New environments are a quintessential driver behind behavior and habit changes. Additional research suggests that it can take between 18 and 254 days to form a new habit—noting that the average transition time occurs at 66 days. Notably, people will adopt new habits more rapidly than significantly changing existing routines. We are currently experiencing consumers engaging in new behavior patterns for ample time as multiple pandemic spikes emerge. This pandemic-related behavior creates fertile soil for the formation of new habits.

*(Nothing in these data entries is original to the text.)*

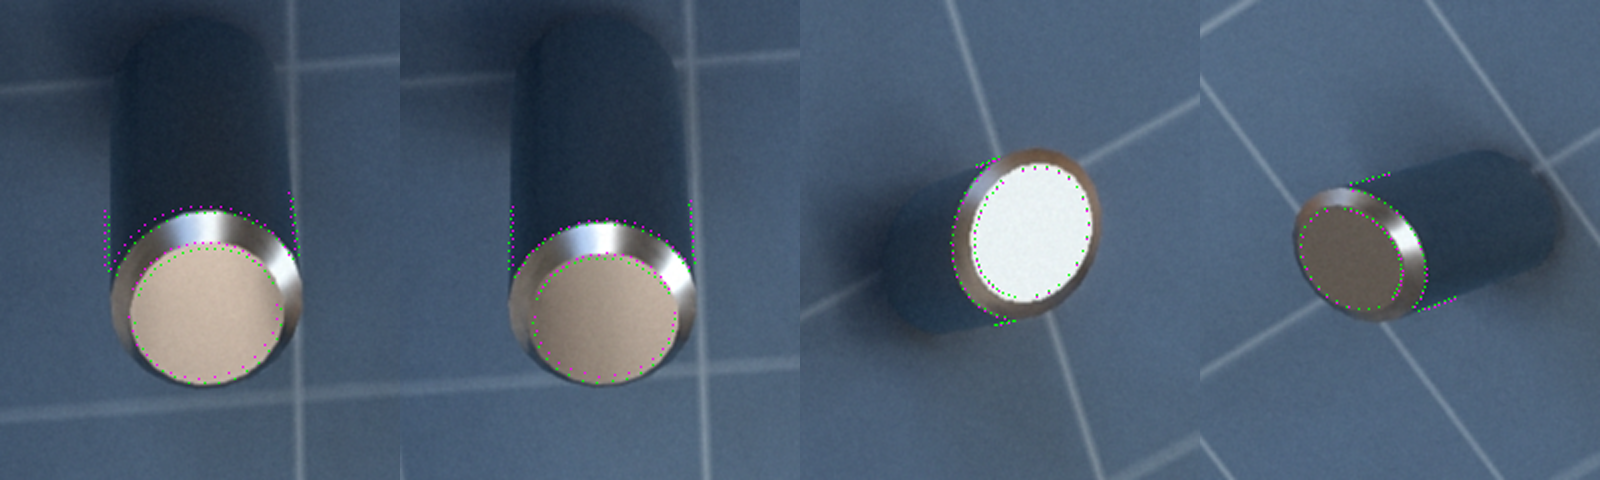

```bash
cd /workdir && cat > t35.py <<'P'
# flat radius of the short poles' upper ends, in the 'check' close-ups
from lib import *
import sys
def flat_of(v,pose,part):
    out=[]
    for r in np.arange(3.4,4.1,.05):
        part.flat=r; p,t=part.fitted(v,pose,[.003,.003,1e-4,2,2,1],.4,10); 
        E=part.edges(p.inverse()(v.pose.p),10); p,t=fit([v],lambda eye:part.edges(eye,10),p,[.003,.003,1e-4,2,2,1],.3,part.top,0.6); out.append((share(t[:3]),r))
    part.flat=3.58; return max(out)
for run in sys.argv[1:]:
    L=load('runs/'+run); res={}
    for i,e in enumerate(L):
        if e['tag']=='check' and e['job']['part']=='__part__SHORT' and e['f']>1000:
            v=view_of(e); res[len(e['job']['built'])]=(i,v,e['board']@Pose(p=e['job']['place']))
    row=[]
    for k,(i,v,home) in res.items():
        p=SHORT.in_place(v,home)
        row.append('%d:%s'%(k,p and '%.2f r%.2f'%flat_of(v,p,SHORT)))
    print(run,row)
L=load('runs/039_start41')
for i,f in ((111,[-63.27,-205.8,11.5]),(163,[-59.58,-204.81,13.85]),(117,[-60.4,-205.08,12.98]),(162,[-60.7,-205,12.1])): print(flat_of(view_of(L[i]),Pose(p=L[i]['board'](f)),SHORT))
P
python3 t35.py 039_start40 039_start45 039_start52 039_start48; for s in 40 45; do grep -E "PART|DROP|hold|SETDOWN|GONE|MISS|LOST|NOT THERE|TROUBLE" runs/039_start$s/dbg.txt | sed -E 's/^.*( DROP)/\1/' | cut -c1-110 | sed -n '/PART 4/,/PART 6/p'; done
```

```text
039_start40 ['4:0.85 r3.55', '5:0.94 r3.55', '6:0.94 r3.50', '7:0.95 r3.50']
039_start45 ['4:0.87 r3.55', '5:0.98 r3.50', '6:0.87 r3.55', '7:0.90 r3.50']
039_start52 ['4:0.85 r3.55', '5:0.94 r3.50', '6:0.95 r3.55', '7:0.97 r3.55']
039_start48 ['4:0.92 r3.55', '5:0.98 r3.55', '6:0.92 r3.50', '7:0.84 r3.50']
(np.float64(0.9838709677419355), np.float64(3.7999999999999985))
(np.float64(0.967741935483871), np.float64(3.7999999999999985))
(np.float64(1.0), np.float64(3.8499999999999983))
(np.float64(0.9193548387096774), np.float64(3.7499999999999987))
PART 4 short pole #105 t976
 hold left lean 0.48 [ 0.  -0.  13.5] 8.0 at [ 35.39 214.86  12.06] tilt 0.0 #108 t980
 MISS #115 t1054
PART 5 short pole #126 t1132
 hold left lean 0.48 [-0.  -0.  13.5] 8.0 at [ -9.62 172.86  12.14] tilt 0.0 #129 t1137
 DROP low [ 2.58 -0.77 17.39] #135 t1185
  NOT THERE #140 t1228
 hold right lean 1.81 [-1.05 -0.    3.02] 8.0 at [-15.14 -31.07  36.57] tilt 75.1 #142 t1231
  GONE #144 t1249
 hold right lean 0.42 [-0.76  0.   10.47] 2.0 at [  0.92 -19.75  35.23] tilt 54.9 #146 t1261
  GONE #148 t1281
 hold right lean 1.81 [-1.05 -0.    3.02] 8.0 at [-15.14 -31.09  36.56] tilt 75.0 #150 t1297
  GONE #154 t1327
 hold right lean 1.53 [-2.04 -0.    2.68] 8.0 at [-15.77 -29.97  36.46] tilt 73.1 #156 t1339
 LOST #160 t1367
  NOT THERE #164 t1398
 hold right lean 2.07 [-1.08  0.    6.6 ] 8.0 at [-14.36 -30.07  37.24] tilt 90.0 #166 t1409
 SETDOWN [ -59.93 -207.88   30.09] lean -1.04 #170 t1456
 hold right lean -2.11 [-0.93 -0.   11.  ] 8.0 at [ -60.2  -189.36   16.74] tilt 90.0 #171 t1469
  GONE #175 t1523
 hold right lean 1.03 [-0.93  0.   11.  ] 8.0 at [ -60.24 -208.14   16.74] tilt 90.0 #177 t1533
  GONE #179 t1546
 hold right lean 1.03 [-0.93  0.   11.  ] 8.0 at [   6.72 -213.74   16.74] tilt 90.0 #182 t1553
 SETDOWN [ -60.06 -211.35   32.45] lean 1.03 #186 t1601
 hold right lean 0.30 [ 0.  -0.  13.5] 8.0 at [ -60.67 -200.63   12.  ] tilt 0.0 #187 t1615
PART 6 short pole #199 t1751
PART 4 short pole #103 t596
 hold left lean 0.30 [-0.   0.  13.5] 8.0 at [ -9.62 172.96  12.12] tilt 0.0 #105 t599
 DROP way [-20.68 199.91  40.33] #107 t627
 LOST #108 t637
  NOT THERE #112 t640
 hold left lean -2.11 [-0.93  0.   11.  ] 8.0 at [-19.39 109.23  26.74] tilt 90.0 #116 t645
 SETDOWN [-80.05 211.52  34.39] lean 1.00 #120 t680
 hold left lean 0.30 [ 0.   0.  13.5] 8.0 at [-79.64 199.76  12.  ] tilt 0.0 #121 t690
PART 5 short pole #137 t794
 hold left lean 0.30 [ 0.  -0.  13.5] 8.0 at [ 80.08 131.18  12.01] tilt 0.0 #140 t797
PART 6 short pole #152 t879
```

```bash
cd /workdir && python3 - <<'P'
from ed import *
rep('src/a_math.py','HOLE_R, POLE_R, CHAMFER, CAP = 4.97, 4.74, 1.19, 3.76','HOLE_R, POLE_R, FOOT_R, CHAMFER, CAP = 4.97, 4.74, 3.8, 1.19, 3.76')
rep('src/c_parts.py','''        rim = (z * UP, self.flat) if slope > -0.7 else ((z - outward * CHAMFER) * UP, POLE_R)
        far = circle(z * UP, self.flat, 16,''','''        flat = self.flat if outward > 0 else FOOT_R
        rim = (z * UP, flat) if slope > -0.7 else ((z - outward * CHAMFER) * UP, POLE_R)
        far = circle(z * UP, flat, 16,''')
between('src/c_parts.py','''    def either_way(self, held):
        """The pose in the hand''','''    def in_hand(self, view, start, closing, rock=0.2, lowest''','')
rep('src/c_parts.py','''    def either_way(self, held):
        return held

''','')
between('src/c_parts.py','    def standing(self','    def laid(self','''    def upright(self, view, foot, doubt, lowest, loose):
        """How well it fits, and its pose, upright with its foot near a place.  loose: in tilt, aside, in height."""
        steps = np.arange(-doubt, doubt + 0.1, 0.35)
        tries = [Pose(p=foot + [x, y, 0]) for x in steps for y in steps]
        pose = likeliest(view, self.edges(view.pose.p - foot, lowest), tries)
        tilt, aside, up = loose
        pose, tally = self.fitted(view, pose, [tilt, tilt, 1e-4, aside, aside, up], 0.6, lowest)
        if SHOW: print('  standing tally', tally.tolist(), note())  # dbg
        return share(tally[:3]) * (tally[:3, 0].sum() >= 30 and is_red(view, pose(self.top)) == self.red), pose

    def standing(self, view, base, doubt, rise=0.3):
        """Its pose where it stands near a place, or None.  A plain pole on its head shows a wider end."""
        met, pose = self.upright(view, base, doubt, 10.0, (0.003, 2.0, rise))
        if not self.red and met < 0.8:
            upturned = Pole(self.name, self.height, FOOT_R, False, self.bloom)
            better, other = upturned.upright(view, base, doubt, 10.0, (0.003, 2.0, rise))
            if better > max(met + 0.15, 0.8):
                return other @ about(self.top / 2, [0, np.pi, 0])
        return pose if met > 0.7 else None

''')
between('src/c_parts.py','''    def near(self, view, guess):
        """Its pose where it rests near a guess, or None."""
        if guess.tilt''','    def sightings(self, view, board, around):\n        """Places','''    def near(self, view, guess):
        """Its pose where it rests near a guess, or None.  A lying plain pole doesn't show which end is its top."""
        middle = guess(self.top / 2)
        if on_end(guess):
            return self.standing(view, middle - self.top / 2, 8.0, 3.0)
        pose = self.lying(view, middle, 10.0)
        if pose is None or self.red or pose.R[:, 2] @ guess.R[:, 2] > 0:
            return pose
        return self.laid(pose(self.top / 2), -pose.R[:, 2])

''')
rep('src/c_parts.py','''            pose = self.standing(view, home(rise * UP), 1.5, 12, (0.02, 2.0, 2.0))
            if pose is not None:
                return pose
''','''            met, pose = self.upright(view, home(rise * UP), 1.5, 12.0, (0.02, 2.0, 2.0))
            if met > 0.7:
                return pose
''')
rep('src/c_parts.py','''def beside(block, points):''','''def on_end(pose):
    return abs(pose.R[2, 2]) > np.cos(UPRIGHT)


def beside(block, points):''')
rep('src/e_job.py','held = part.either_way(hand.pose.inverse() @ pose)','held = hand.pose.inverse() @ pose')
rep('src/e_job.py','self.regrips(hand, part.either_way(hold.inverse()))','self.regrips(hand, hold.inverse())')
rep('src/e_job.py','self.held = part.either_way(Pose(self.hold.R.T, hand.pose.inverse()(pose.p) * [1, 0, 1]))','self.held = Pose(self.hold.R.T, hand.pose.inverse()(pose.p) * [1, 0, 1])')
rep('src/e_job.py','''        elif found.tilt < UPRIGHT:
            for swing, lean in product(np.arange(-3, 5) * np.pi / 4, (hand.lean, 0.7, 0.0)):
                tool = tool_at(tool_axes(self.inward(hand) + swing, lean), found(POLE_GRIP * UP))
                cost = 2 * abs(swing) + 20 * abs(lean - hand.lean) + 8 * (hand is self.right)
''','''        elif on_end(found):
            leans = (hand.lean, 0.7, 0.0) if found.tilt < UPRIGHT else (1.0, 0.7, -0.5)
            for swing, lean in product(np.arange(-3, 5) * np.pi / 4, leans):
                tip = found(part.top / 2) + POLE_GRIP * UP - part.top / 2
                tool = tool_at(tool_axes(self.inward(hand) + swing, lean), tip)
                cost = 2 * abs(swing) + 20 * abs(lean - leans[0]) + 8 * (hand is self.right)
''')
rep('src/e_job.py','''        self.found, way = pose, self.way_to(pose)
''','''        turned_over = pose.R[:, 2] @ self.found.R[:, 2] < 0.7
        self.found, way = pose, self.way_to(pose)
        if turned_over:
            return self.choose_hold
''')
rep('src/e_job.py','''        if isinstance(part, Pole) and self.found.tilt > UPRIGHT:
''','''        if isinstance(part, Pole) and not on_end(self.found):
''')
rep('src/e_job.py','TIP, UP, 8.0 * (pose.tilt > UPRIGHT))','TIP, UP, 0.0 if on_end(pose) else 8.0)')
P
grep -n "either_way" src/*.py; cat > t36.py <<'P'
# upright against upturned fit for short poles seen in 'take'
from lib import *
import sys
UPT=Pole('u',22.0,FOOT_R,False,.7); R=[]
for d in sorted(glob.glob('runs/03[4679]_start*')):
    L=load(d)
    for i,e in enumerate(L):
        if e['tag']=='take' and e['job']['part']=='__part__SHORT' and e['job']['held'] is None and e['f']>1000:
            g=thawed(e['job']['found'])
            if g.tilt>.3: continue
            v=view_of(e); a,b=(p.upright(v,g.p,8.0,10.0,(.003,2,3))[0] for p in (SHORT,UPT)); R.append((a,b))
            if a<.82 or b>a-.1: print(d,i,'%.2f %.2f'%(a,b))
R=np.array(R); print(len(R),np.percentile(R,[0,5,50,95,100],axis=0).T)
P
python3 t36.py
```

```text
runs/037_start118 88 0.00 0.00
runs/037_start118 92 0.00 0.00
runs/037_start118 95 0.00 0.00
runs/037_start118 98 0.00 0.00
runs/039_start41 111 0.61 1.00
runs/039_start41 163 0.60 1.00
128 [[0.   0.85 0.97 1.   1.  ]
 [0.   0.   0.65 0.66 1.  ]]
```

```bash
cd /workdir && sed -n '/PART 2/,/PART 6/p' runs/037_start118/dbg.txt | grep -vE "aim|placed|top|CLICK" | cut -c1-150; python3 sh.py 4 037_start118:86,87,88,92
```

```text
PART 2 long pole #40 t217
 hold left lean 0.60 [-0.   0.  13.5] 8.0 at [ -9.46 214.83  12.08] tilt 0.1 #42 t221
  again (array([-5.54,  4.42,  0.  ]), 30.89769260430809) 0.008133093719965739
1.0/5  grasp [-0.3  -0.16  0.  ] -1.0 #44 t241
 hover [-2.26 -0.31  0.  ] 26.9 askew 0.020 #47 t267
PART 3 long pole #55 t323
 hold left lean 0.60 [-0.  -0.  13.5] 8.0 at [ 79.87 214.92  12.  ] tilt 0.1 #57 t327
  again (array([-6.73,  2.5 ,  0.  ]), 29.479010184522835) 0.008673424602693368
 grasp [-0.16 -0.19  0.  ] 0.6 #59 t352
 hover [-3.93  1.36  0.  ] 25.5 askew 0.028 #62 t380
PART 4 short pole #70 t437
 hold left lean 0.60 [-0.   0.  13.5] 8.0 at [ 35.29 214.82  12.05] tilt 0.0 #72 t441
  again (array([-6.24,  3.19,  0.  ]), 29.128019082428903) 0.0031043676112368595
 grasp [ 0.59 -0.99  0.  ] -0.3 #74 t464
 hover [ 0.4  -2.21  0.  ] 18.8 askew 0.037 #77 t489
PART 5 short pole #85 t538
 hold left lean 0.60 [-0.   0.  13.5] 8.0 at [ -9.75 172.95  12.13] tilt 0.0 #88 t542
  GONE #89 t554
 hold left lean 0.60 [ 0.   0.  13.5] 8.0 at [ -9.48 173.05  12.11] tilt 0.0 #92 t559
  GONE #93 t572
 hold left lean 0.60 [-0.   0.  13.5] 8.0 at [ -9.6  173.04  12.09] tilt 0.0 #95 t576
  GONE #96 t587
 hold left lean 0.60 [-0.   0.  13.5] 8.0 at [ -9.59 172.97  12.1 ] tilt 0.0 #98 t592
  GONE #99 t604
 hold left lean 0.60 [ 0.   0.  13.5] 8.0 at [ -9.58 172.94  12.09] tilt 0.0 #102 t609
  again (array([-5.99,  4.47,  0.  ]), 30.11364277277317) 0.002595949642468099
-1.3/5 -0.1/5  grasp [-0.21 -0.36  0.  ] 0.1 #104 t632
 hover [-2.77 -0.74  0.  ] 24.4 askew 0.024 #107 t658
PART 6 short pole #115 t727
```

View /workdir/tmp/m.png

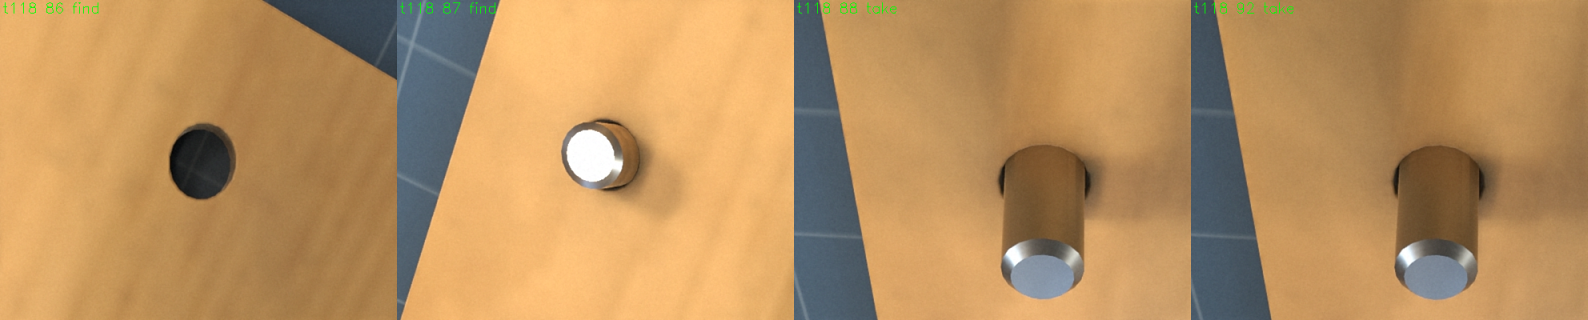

Blurred Lines - Lifestyle and Work Thanks to the elevated engagement of digital tools and destinations, the lines depicting work, social interaction, and lifestyles are blurring more rapidly and frequently. Domains such as mobility, health, and finance are also impacted and distorted. Most experts expect this anomaly will continue well into a post-COVID-19 world, while others declare that we will never really be free of the pandemic. Instead, we will continue to alter behavioral habits to cope and live with them.
Various other drivers also revamp and disrupt consumption habits within social constructs such as life events, marriage, and childbirth, which technological advancements further complicate. A second colossal driver points to better internet access that alters several business models. The rising surge of artificial intelligence (AI) will further change these models. A third driver will constitute new rules and regulations to help move nations forward. For example, new tax breaks for office complexes, subsidies for underground utilities, solar and wind power, and write-offs for home offices will impact a host of industries and have profound implications for working families.
Lastly, this pandemic has taught us that unforeseen ad-hoc events like the pandemic can occur, including natural catastrophic or manufactured, self-inflicted disasters such as domestic conflict or wars.
Media and Marketing Considerations We have all experienced new behaviors directly from the pandemic, which impact ancillary aspects of society. The consumer behavior shifts disrupt marketing and communication methods, affecting sales, advertising, marketing strategies, and the overall approach to delivering communications to targeted consumer segments.
As we move forward into 2022, it will be imperative for all brands, media, and marketing experts, to be aware of burgeoning consumer behavior shifts. We observe pandemic-related disruptions across supply chains, distribution channels, economic recovery, and consumer sentiment. Behavioral habits are a slow-moving target under nominal conditions; however, the rate at which they can change or be revamped can happen rather quickly depending on the conditions on the ground. Therefore, our opinion is that the marketing mix should include various types of media tools to reach consumers, both traditional and digital, and even combinations of the two.
The Net-Net Many anticipate that Covid-19 will continue well into 2022, and to that end, consumer behavior traits will continue to evolve. Nonetheless, the economy and business will continue, although we will be better if we can collectively follow health and safety guidelines. We implore you to contemplate these revamped consumer behavior models as you navigate your industry during this holiday season. Thanks for reading "How Covid-19 Has Changed Consumer Behavior!"